Show me the love.... please!

February is, at least for me, usually a feel good kind of a month. There's Valentine's Day, and Spring is on the horizon... but this year, it was a little harder than usual to muster up the warm fuzzies.

It seems everywhere I go these days, I come into contact with the reign of snarkdom. Have people just forgotten the basic rule of "treat others the way you want to be treated"... or my mother's favorite, "if you don't have anything nice to say don't say anything at all?"

It seems this way of thinking has become pervasive, from impatience on supermarket checkout lines, to the mean spirited dialogue written for characters on TV, to the God-awful comments people leave anonymously on the internet.
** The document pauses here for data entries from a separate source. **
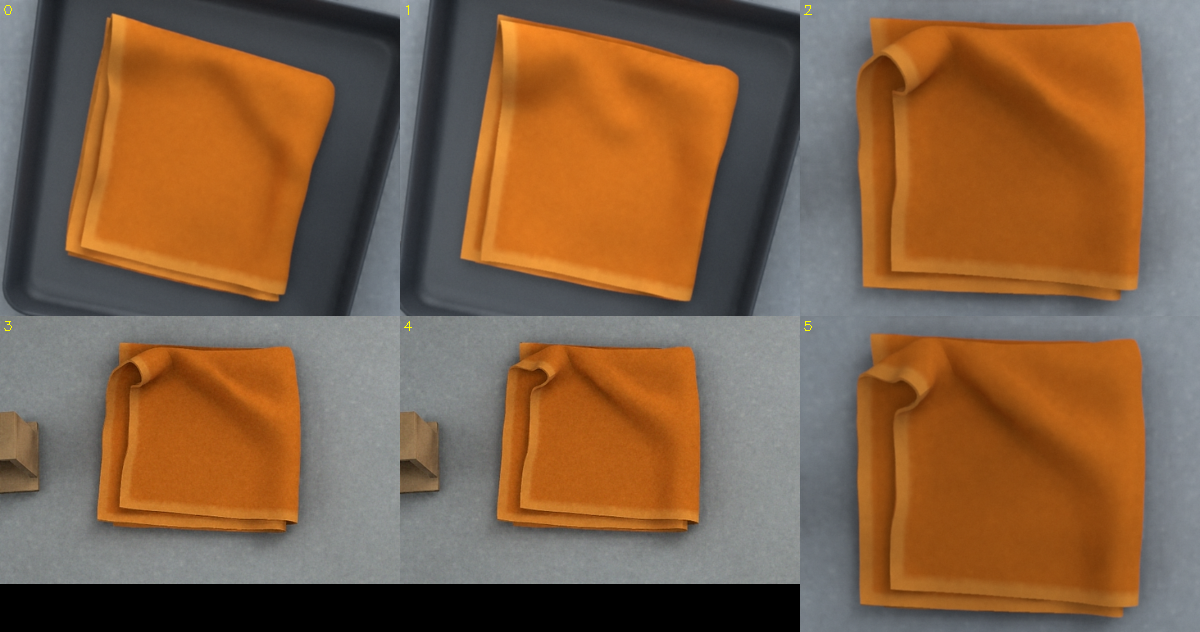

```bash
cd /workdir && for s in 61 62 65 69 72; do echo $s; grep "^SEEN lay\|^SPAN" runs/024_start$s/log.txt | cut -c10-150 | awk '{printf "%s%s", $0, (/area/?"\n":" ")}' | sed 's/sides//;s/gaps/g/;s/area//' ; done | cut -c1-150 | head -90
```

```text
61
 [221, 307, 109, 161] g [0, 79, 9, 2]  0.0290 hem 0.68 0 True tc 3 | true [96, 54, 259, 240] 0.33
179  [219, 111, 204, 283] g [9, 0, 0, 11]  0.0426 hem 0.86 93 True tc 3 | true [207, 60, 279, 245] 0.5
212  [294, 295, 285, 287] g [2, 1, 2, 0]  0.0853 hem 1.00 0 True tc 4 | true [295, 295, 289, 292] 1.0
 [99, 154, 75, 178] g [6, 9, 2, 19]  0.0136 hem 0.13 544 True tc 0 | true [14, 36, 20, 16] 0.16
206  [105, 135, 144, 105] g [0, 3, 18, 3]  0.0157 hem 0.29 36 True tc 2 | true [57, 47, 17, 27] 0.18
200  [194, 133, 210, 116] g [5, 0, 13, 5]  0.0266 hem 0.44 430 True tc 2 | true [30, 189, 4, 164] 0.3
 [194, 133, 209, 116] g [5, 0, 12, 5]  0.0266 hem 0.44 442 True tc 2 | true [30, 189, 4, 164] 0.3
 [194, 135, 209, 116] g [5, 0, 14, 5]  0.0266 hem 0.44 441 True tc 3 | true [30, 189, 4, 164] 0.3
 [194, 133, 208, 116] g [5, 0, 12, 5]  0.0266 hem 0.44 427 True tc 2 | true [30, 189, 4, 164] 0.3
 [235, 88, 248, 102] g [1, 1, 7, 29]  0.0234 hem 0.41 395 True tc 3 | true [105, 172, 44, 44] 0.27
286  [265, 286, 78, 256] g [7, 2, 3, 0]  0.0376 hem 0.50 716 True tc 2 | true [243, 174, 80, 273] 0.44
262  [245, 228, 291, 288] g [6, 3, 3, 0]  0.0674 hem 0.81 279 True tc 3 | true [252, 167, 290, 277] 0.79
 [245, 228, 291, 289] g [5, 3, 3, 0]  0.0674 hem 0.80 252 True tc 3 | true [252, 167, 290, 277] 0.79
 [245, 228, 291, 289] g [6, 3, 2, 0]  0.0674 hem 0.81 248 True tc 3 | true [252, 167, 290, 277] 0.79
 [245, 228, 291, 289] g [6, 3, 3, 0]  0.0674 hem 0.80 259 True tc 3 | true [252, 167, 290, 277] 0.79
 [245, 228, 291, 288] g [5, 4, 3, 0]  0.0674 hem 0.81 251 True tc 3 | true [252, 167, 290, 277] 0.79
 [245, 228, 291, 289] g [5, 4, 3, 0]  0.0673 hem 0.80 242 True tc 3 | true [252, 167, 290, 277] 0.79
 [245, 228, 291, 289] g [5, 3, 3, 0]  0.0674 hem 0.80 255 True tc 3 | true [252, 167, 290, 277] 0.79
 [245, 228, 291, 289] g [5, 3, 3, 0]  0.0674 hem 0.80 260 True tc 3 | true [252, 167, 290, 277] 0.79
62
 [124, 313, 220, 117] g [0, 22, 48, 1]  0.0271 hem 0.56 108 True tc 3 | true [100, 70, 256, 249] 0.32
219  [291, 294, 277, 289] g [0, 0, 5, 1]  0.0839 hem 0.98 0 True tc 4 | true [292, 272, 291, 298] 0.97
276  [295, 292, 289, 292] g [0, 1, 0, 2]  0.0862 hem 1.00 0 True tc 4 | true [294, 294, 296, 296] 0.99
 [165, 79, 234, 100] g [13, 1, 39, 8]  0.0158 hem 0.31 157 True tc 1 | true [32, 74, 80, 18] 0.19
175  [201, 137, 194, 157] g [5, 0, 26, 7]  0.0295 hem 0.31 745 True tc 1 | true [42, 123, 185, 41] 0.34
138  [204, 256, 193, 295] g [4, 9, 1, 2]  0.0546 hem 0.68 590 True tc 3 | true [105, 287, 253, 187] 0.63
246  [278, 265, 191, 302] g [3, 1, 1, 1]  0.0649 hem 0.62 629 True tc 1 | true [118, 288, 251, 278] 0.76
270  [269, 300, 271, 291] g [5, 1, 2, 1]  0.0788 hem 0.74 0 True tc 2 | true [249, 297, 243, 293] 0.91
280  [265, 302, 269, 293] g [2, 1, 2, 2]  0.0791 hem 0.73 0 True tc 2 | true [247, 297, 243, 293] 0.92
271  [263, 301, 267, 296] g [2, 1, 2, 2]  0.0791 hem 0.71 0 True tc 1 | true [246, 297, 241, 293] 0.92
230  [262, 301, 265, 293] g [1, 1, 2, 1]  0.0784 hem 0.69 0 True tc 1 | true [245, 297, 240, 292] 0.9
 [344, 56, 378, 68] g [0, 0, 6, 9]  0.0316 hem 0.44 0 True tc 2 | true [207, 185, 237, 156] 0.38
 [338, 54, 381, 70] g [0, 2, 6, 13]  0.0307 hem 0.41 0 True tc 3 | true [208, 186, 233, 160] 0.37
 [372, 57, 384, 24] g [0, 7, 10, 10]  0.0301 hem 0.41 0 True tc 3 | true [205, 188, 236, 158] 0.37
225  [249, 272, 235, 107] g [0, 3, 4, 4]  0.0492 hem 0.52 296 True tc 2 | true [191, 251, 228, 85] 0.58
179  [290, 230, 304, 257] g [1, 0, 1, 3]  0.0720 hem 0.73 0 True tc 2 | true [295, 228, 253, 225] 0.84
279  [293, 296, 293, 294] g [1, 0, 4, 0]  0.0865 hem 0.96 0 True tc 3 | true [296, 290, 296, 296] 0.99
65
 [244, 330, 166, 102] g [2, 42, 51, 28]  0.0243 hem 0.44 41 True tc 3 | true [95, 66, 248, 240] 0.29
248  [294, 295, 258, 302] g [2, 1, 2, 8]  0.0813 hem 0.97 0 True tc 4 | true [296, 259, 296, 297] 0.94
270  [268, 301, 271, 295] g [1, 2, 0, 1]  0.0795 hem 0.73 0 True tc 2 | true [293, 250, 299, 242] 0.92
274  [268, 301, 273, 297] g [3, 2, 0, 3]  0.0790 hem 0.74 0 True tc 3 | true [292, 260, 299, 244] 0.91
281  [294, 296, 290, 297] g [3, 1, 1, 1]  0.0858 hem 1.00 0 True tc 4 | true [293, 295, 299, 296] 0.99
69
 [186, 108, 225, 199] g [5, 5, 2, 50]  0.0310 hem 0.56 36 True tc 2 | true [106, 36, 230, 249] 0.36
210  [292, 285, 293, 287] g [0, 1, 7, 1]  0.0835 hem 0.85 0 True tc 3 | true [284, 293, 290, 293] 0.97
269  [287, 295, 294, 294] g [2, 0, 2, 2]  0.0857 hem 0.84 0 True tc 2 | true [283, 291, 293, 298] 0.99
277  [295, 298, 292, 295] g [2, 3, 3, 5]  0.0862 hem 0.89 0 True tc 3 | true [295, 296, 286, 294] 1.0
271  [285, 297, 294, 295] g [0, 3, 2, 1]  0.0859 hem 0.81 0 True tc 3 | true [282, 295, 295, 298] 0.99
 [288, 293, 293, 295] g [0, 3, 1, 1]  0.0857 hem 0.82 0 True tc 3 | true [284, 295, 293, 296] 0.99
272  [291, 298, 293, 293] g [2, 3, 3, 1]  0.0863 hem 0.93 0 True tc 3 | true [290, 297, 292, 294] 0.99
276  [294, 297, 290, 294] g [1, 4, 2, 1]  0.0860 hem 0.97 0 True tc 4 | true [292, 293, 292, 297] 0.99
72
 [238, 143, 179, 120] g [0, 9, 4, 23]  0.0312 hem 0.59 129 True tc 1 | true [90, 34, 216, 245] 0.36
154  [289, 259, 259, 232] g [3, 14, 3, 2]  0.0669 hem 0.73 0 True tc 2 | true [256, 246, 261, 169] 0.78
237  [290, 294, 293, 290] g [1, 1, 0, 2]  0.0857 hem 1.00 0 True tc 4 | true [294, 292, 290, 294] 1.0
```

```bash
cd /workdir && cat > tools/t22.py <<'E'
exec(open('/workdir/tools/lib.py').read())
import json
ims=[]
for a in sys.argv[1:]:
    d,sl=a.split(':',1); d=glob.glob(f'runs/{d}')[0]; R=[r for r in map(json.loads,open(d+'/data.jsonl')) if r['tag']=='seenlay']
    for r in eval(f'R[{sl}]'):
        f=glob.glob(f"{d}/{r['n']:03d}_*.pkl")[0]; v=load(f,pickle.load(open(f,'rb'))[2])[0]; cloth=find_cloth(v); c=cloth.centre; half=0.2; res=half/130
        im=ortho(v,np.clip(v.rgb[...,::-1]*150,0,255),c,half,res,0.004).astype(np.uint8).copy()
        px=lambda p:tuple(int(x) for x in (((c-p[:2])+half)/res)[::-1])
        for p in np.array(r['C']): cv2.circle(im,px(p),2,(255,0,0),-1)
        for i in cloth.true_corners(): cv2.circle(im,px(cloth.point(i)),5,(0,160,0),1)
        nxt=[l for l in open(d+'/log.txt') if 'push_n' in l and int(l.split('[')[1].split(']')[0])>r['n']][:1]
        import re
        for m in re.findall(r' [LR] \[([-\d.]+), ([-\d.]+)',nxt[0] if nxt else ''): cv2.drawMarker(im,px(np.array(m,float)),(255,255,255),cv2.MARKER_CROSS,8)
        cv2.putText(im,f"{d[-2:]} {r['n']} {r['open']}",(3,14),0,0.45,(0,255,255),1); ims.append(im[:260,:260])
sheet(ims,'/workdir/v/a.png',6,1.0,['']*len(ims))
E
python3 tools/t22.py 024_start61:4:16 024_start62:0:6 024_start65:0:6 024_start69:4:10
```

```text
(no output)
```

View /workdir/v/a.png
I spend my days creating characters that are independent and strong, yet still compassionate. I pour myself into how I craft their natures, developing them into 3-dimensional characters, tested and pushed, but still finding the strength within to hold onto their humanity. But in the real world, lately, I've had a hard time convincing myself that goodwill isn't dead and buried somewhere under a headstone that reads, "Here lies the Golden Rule." That the strength of character I try to instill in the characters I create, is but an illusion that no longer exists.

People will say, "Well, you're from New York, what did you expect to find...please, excuse me and thank you?" But this isn't something limited to my cynical city. It's all over, and I really don't know what to do about it. What's worse, is I see it popping up in the schools my children attend, in the way the kids speak to each another. Of course, the reason why is they're mimicking what they hear and see around them and on TV.

As a society, have we become so soulless that our idea of humor is so entrenched in the self-serving, that the lines between mean and funny are forever blurred? And where is it written that it's acceptable to leave non-substantive yet hurtful commentary all over the internet, and that today it's not only expected, it's considered downright cool?

Part of me cringes inwardly because I know I sound like our grandparents back in the day, when they tried to protest that Rock-n-Roll Rubbish as they called it. But in this case, it I don't think it's so much a shift in freedom of expression as much as it's a blatant disregard for common respect, consideration and right vs. wrong.

Some argue that it's fallout from not enough accountability and too much entitlement. And while I don't know about that, I do believe the warning signs are flashing red, especially when in places like Cincinnati, Ohio, school districts have to bribe students with gift cards to get them to attend school.

Perhaps it's not as bad as my experiences this past month have made it seem, and there are people out there who still believe you go farther with a kind word than a nasty one, and that a job well done is worth the effort you have to put in. One can only hope. At least that's what I keep telling myself.